Abstract
Higher educational institutions place a priority on the retention and timely graduation of students. Previous literature has identified transfer students to have unique concerns and that these concerns vary by major. While previous retention research has reported factors that influence students’ decision to remain in college, many of these studies treated transfer status as a homogenous group. The university in this study enrolls a high percentage of transfer students, and a large percentage of these transfers students enroll in Criminal Justice classes and become Criminal Justice majors. To determine if there are unique risk factors among Criminal Justice transfer students, this study uses multiple measures of transfer status to identify factors that might impact a students’ (1) university involvement, (2) GPA, (3) satisfaction with and sense of belonging to their university and (4) thereby influence their decision to remain in school. The proposition that transfer students as compared to native (nontransfer) students differ on how they face university challenges was also examined. While several variables were found to be important to students’ adjustment to the University, transfer status does not appear to be significant risk factor. Implications of the results are discussed.
Notes
1. While Leiber et al. (Citation1993) examined transfer students in criminal justice, the purpose of their research was to determine the impact of the type of program on transfer student success.
2. The gender, race, age, and transfer status of our sample was compared with the demographics of both the College of Liberal Arts where the department is housed and the University as a whole.
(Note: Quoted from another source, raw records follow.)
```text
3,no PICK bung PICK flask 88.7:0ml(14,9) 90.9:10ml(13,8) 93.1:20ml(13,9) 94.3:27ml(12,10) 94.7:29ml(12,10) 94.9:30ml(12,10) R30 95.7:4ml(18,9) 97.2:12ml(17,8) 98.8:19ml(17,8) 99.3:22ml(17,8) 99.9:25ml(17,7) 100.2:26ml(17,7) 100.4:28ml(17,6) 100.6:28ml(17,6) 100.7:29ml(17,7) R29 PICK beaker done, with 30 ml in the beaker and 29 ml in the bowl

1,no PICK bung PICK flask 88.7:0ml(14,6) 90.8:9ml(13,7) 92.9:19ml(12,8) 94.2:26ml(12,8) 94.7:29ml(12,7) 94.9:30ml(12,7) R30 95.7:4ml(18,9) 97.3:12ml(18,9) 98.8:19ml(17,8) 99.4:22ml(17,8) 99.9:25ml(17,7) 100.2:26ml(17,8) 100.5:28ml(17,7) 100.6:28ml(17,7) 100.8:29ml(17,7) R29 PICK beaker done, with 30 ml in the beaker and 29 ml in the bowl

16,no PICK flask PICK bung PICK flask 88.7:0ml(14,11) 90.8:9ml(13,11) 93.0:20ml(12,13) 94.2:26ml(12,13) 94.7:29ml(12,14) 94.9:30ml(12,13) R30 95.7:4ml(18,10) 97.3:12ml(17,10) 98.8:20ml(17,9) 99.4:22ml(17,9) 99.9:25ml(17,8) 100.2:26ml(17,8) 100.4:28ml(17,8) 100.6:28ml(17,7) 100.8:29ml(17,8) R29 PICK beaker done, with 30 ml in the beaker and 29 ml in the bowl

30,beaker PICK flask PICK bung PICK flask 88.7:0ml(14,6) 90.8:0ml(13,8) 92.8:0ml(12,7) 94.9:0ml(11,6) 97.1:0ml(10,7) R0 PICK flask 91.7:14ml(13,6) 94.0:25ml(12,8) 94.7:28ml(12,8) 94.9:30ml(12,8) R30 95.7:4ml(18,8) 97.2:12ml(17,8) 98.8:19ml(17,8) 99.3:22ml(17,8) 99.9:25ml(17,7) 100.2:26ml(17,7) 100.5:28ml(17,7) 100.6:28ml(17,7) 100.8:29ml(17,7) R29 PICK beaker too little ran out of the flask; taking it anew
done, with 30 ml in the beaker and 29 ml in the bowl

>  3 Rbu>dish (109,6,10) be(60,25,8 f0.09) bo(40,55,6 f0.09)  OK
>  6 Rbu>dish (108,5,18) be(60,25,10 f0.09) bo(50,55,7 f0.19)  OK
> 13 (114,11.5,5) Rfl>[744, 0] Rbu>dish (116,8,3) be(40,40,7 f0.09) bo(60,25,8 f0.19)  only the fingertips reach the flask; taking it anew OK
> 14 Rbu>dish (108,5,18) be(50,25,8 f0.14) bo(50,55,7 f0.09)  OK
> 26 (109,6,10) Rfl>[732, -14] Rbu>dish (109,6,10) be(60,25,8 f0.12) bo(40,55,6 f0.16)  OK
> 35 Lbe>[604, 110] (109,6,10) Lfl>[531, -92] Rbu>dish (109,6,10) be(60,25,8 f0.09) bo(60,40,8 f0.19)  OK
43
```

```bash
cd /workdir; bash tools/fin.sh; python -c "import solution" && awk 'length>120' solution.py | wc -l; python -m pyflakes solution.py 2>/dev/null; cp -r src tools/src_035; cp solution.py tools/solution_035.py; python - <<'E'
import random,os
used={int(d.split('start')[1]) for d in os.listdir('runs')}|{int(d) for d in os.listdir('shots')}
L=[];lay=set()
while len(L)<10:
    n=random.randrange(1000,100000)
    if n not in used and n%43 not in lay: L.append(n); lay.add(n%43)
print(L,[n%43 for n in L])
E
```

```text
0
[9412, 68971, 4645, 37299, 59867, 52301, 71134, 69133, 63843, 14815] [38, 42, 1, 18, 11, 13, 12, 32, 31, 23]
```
The only significant difference that existed was that the criminal justice department had a slightly greater proportion of females than either the college or the University (55.3 percent vs. 44.3 and 47.4 percent respectively).
3. All of the equations were checked for multicollinearity which was not evident. All the variance inflation factors were under three.
4. Probabilities calculated using the following formula (see Peterson Citation1985): (A) L 0 = ln [P / 1 − P]; (B) L 1 = L 0 + B; (C) [exp(L 1)/ 1 + exp(L 1)] – [exp(L 0) / 1 + exp (L 0)].
5. Nagelskere r 2 is reported for the logistic regression. Although not perfectly analogous with the r 2 in linear regression, this statistic, ranging from 0 to 1, still allows us to estimate how well the model predicts the dependent variable (Nagelkerke Citation1991).